Регина знала, что подобного рода тишина редко воцаряется в залах суда – тем более там, где каждый ждет очереди рассказать свою невообразимо страшную историю.
– Как, по-вашему, – Генрик Борнштайн подошел к скамье присяжных и поочередно посмотрел в лицо каждому, – должен я считать господина председателя виновником трагедии, которая произошла с детьми, в том числе и с моей сестрой? А почему бы мне не винить себя? – ведь я не бросился на гестаповцев, конвоировавших отъезжающие машины. Я не стану сейчас вызывать в качестве свидетеля господина прокурора и спрашивать, что он делал в тот день, когда из гетто забирали детей, и как ему тогда работалось в архиве, в материалах которого, как все мы знаем, часто встречаются похвалы в адрес обвиняемого. Я даже не спрошу у него – хотя с трудом себя сдерживаю, – помнит ли он, как отплясывал на торжественном вечере, устроенном работниками фабрики щеток по случаю дня рождения господина председателя.
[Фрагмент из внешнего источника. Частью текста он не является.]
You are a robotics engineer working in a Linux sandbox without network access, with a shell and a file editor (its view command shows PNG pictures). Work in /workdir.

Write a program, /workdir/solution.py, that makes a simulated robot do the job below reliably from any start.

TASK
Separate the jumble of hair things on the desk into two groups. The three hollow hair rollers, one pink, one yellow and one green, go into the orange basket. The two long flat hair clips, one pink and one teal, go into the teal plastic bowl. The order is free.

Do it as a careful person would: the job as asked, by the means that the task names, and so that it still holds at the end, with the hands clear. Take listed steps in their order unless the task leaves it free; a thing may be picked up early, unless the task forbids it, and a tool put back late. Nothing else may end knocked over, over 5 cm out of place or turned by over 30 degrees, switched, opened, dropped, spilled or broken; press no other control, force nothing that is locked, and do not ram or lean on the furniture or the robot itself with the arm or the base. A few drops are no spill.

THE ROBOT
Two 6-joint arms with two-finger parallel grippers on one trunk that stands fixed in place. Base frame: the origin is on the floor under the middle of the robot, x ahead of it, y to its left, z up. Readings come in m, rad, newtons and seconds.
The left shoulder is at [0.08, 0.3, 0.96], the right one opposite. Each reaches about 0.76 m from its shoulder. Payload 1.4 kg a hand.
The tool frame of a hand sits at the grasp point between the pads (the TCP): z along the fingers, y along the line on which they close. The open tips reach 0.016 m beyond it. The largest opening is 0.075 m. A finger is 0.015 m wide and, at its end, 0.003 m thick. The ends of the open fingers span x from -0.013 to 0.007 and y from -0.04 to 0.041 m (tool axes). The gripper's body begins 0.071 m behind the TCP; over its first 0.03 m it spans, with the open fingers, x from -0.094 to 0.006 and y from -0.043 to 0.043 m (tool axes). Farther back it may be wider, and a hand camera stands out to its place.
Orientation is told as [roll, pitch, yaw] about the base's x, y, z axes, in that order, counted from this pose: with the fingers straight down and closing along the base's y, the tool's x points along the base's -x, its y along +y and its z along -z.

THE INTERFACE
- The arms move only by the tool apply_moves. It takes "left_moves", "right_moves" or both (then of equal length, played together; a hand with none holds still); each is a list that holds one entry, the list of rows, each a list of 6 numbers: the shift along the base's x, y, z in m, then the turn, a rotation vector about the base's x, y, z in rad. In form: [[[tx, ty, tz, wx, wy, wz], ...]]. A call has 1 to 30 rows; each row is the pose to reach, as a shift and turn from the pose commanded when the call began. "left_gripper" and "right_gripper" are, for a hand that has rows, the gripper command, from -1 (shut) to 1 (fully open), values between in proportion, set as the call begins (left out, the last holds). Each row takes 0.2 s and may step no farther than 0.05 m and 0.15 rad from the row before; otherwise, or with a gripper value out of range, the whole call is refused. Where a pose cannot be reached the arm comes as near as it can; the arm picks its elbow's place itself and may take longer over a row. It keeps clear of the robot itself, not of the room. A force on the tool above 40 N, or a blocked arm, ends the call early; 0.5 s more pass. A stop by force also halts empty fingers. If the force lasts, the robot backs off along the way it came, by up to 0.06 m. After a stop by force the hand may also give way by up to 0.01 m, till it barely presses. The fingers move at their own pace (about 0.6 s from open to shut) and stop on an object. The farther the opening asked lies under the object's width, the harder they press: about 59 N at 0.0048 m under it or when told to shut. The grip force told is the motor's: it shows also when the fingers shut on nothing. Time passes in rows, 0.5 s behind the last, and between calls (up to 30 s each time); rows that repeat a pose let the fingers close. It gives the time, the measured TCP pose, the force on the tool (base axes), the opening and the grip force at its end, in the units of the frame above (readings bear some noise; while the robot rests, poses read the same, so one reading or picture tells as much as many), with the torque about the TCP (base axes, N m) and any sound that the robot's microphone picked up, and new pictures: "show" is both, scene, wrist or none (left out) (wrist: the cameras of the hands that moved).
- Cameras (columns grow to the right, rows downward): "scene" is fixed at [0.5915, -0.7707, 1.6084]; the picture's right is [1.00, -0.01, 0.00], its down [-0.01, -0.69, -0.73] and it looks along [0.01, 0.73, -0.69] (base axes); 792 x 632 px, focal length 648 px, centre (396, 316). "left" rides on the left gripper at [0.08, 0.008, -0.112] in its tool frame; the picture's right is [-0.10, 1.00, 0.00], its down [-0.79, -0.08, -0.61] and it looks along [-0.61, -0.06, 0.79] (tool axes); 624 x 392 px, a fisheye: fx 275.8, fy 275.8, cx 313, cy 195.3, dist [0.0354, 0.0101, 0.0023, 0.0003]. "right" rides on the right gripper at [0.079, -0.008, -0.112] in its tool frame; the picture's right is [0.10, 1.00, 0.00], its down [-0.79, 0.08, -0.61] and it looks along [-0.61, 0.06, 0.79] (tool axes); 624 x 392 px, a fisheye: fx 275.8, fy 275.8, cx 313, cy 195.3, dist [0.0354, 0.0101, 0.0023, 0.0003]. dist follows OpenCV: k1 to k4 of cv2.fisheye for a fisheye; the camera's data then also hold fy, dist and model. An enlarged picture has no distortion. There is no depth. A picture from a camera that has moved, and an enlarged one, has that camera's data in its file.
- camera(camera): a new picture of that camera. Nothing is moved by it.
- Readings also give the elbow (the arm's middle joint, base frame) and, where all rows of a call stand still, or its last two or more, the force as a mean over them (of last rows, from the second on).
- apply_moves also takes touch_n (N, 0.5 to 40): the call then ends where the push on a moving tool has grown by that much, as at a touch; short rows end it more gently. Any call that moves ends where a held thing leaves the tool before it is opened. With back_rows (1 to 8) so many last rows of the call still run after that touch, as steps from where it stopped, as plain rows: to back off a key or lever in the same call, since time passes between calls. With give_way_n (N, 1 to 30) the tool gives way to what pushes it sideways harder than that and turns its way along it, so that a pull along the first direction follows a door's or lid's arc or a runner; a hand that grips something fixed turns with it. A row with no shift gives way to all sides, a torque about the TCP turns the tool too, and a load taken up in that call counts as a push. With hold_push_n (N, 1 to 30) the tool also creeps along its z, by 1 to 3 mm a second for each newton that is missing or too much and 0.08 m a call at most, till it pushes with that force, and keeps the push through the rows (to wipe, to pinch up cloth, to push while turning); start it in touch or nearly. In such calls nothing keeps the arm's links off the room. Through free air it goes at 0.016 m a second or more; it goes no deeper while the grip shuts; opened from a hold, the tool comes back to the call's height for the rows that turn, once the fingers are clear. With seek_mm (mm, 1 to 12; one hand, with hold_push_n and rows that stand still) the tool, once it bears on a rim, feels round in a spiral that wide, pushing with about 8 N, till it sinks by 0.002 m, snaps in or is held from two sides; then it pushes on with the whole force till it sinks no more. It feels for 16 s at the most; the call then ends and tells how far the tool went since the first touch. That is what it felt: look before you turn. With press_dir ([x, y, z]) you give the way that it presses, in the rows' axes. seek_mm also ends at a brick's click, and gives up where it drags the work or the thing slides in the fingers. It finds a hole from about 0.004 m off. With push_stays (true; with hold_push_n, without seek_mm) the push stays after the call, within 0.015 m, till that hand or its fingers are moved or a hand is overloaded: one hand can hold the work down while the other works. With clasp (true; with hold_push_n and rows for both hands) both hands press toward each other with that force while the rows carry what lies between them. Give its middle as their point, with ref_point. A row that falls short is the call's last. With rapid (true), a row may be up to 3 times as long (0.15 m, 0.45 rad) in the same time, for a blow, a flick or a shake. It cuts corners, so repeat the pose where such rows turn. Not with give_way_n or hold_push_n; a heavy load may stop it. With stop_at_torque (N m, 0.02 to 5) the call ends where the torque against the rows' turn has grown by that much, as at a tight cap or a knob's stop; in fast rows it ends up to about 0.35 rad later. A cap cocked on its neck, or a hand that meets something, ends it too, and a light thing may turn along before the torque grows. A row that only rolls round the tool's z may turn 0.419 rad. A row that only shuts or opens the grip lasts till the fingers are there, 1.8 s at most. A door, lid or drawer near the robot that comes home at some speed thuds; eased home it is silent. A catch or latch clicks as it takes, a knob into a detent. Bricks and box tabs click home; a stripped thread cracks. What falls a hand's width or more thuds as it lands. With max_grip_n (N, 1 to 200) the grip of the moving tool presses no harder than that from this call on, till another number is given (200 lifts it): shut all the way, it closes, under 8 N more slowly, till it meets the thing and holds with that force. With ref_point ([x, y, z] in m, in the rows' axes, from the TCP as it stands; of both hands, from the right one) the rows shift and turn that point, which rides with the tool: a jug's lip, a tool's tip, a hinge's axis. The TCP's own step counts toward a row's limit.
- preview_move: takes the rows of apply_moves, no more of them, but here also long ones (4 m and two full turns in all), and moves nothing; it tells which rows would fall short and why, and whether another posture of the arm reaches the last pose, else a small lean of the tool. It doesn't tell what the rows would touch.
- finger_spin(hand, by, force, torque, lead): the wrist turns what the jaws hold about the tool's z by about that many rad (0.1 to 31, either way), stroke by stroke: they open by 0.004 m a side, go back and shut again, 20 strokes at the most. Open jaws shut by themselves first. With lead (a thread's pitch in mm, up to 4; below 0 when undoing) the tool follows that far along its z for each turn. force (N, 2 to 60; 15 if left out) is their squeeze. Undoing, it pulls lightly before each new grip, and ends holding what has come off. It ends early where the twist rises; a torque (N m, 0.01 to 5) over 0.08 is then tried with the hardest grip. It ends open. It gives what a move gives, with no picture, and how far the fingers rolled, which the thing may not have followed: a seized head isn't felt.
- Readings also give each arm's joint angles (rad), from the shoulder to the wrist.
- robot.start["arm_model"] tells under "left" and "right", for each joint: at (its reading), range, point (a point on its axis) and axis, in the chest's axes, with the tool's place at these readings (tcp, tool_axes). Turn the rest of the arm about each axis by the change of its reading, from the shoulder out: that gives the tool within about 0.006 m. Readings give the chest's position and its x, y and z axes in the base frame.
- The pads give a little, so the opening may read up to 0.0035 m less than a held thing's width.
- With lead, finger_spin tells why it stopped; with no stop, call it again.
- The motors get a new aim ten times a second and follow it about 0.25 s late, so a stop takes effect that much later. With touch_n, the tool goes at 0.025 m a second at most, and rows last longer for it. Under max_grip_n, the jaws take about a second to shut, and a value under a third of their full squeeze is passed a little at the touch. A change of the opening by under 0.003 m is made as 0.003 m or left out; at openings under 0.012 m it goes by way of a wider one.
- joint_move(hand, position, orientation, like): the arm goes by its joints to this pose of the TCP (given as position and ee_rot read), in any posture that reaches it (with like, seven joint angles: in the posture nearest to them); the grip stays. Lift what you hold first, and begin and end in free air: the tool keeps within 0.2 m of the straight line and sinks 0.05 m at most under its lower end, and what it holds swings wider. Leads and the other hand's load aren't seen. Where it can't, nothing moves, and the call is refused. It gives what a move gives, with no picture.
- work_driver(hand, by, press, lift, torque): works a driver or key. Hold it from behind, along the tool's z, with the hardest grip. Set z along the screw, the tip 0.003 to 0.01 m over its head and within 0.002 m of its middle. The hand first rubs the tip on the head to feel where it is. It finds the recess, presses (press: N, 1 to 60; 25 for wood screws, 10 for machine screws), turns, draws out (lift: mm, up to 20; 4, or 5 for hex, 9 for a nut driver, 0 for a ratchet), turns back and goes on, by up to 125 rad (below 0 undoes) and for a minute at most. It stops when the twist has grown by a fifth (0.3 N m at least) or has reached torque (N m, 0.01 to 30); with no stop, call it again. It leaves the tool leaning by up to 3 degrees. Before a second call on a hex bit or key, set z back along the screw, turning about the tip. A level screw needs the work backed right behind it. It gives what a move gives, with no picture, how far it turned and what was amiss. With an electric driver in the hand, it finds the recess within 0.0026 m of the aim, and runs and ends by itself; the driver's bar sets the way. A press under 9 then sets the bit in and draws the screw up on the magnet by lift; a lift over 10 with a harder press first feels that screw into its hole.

Прокурор возвращался на свое место походкой человека, которому отбили почки. Когда наконец он с видимым облегчением опустился на стул, раздался хруст раздавленного стекла – Вильский так и подпрыгнул, вероятно, не только от неожиданности, но и от боли. Регина заметила, что судья устремил взгляд на нее, но – всевидящий! – он вполне мог смотреть и на Марека. Она б испугалась, если бы – к величайшему своему изумлению – не увидела на лице судьи тень улыбки.